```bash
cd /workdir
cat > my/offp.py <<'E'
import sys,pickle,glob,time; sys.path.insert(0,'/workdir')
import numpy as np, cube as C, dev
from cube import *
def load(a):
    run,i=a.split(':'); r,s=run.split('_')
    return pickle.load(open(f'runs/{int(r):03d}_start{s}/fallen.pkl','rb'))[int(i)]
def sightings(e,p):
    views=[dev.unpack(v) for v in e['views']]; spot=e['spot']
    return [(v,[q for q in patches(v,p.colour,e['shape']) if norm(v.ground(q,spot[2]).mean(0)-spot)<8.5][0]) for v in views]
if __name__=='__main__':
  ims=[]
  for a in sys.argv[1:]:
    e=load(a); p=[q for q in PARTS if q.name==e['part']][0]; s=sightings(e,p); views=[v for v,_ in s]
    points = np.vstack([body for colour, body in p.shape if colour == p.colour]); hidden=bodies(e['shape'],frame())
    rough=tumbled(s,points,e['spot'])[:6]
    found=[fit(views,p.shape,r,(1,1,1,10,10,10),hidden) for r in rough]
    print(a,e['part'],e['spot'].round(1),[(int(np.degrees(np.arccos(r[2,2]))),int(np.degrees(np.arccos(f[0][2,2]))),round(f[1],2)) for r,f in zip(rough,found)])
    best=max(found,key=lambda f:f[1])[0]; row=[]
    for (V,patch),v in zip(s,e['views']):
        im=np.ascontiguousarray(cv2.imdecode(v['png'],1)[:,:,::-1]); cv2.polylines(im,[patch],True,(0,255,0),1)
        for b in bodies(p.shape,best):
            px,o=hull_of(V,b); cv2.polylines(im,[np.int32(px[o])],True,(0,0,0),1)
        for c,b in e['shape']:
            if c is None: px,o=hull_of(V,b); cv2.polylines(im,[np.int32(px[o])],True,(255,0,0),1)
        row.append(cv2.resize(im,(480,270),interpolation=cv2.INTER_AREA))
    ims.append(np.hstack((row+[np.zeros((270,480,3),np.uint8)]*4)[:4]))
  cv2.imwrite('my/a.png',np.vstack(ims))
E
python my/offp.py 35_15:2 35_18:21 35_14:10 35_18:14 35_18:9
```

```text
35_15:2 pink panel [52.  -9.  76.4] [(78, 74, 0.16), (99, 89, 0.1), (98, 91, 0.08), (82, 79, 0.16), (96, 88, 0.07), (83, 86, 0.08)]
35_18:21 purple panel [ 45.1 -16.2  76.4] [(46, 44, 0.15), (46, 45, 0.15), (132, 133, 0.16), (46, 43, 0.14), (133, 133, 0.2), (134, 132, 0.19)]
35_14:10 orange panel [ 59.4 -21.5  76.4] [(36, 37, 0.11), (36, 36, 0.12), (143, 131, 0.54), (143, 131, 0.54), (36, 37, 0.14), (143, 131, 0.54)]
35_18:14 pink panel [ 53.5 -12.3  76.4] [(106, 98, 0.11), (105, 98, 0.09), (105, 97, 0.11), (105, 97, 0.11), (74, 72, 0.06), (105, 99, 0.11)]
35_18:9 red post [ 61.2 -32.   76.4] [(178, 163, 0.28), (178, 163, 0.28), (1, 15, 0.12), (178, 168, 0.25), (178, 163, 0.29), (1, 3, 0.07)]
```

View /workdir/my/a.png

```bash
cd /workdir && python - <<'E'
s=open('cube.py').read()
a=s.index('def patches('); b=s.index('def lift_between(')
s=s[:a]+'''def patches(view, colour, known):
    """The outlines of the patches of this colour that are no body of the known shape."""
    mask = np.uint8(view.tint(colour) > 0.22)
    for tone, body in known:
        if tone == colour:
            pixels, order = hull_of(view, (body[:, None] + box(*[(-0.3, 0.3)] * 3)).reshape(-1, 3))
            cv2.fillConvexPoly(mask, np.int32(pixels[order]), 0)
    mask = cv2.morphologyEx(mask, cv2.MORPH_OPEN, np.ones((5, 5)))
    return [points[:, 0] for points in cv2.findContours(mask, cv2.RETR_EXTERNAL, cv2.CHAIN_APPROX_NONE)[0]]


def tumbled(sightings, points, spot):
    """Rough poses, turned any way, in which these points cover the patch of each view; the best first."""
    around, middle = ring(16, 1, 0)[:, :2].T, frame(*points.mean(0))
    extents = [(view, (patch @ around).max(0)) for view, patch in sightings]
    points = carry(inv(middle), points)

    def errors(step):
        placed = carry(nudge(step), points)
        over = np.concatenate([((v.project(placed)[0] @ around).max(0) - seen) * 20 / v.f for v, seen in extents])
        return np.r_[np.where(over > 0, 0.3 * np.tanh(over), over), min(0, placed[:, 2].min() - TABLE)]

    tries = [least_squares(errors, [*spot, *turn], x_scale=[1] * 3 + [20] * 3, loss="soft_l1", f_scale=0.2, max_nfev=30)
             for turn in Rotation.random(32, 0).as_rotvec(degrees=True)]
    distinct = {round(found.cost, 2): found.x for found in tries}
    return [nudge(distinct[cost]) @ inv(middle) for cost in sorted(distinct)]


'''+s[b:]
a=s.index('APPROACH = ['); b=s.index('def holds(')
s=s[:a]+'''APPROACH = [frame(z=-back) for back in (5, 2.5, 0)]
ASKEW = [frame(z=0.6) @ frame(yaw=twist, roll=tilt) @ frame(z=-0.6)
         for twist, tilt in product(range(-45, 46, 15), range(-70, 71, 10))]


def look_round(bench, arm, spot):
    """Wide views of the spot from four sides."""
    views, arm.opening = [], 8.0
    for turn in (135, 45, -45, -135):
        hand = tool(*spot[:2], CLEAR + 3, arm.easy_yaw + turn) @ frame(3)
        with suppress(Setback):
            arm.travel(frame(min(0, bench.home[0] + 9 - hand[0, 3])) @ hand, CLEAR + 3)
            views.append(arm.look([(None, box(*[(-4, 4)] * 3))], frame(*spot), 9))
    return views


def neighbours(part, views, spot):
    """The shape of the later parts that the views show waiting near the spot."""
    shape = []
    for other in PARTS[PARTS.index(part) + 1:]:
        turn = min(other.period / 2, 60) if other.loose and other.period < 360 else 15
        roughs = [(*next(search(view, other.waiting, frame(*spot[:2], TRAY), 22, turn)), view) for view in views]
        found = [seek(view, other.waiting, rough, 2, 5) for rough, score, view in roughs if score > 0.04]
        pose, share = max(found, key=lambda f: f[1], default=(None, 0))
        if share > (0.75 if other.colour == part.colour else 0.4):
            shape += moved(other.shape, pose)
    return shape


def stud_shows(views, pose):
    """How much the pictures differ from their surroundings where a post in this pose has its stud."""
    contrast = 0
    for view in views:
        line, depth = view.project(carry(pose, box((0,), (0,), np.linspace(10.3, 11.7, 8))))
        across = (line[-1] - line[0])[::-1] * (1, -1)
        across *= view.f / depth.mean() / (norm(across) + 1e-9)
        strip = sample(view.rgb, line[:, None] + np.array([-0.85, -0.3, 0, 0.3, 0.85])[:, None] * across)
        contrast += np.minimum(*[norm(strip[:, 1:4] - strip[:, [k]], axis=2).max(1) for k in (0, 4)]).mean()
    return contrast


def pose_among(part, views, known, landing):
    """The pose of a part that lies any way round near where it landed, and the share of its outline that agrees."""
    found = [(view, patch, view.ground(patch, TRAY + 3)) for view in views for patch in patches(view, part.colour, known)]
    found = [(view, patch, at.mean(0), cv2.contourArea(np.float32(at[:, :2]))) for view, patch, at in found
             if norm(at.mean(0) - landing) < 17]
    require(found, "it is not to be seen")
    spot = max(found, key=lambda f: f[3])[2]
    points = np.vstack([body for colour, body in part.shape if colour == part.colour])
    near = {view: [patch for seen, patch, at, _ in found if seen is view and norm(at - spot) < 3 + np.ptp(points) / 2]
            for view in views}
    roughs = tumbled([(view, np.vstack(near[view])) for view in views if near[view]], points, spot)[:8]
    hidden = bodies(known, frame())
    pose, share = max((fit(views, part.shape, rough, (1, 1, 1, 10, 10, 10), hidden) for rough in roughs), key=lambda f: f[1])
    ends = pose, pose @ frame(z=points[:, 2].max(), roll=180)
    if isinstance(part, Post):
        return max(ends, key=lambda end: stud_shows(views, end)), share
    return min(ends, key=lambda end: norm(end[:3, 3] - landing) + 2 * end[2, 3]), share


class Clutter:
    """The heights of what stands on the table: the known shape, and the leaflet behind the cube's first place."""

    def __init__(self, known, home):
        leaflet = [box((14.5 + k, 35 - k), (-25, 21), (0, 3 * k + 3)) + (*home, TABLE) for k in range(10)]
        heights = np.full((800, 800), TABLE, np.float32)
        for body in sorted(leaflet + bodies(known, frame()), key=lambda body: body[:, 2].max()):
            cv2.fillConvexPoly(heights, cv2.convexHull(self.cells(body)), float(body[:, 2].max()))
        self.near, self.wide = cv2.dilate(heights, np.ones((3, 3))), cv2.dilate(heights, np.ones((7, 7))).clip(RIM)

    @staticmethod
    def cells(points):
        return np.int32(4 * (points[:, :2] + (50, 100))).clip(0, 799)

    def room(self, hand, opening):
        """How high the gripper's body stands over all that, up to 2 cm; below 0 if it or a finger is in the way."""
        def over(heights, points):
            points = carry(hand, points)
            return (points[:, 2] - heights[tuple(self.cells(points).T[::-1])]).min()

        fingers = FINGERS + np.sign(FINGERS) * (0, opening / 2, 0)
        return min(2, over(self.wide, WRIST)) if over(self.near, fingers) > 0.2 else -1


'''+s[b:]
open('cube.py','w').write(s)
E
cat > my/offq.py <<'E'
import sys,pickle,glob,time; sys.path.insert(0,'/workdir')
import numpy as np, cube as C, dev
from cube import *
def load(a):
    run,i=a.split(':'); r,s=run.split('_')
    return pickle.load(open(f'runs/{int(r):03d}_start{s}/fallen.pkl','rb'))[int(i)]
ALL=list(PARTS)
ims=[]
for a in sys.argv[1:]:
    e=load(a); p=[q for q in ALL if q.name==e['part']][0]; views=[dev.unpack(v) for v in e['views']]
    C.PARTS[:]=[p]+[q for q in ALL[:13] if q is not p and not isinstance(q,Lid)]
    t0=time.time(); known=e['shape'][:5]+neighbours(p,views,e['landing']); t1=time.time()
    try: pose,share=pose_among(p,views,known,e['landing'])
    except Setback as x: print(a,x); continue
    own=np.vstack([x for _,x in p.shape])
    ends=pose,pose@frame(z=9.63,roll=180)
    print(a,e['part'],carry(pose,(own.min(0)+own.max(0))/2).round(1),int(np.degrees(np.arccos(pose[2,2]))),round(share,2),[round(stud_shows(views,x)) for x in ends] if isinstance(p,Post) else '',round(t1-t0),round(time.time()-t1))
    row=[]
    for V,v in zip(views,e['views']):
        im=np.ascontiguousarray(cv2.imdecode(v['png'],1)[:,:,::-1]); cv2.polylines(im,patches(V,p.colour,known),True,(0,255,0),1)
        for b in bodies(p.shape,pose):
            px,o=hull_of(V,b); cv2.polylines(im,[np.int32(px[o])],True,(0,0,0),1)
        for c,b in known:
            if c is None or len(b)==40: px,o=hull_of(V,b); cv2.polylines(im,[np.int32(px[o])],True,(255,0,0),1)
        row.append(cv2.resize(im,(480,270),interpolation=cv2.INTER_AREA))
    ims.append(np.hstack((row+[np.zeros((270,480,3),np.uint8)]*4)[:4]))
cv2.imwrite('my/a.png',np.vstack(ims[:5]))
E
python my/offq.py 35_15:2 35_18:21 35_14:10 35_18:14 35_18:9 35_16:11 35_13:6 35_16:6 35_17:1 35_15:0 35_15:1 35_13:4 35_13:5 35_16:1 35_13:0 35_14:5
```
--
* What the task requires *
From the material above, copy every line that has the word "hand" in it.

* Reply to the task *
        hand = tool(*spot[:2], CLEAR + 3, arm.easy_yaw + turn) @ frame(3)
            arm.travel(frame(min(0, bench.home[0] + 9 - hand[0, 3])) @ hand, CLEAR + 3)
    def room(self, hand, opening):
            points = carry(hand, points)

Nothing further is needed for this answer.